ZoomVideo ($ZM) has fired president Greg Tomb “without cause” less than a year into his role with the video conferencing company.
Tomb, a former %Google ($GOOGL) executive, was reportedly blindsided when his contract with Zoom was abruptly terminated “without cause,” according to multiple media reports.
Tomb had joined Zoom in June 2022 and been active on earnings calls and media interviews. He oversaw the company’s global sales.
San Jose, California-based Zoom said in a written statement that it has no plans to replace Tomb or staff the president’s role going forward.
Tomb reported directly to chief executive officer (CEO) and Zoom founder Eric Yuan, who started the company in 2011.
Zoom became a household name and its stock soared during the COVID-19 pandemic as people around the world sheltered-in-place at home and went to work and school via video conferencing.
In April 2020, the company reported that 300 million daily participants were on Zoom conference calls.

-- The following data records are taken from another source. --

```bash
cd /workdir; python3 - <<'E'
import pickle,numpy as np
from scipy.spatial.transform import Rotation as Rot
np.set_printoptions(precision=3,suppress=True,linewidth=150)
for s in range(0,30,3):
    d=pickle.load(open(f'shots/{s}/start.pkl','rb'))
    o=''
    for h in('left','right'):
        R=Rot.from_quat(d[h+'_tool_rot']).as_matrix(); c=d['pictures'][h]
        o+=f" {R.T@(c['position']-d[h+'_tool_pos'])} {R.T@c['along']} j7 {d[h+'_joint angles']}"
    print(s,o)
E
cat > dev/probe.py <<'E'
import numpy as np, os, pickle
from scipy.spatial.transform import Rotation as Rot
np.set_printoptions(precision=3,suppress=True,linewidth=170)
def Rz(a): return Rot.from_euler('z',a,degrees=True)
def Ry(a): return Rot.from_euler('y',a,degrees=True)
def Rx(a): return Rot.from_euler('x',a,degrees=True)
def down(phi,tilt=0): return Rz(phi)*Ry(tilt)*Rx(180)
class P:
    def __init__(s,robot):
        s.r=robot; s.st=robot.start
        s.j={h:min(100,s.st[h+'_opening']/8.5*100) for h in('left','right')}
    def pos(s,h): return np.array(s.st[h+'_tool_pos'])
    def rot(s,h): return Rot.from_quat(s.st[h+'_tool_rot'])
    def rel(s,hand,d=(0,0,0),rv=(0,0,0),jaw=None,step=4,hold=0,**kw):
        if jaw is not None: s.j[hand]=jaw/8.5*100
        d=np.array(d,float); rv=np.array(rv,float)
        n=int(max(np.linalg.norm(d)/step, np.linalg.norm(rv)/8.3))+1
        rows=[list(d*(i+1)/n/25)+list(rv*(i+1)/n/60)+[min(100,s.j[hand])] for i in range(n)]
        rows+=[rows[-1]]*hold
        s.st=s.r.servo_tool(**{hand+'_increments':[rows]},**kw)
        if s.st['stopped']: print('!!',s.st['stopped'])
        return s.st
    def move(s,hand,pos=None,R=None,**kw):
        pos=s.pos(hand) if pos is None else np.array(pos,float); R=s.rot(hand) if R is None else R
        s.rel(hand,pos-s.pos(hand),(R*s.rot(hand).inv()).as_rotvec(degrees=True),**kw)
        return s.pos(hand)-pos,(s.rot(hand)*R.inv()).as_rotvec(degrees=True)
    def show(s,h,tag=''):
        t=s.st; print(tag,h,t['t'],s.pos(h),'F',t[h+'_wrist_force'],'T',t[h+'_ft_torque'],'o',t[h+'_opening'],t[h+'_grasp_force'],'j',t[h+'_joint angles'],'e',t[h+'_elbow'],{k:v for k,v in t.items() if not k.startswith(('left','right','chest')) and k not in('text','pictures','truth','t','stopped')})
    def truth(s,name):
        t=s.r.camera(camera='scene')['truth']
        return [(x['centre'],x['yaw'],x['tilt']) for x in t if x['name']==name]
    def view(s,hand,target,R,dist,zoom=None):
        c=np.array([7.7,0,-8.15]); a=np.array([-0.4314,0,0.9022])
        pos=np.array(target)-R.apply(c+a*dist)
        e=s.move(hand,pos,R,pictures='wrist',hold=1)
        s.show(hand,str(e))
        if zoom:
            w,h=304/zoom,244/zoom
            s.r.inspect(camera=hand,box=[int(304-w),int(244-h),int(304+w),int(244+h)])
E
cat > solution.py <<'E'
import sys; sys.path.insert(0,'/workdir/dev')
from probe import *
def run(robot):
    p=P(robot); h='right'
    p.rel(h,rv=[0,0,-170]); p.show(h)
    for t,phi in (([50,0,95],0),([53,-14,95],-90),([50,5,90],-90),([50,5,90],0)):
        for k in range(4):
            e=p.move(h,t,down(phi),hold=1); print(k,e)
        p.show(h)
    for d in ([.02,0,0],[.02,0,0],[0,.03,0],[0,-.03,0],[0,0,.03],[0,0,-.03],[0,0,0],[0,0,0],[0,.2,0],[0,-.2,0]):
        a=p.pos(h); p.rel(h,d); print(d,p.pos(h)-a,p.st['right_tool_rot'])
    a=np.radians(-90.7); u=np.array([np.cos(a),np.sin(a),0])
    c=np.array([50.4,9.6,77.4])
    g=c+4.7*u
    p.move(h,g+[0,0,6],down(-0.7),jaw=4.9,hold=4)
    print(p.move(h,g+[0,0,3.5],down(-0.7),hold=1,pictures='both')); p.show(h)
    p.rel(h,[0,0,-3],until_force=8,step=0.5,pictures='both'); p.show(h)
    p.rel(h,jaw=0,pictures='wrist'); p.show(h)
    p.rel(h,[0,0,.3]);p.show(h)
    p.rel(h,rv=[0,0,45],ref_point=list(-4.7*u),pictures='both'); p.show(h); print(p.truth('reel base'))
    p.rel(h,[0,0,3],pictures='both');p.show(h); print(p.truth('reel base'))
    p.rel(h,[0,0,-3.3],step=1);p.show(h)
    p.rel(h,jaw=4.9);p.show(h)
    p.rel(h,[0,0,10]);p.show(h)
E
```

However, Zoom has struggled to maintain its pandemic gains and seen its stock plunge over the past year. The company also recently announced widespread staff layoffs.
This past February, the company cut 15% of its workforce, or about 1,300 people globally, as it manages waning demand.
Zoom also faces rising competition from services such as Google Meet, %Microsoft ($MSFT) Teams and Slack.
Zoom’s stock has declined 38% in the past 12 months to trade at $70.63 U.S. per share.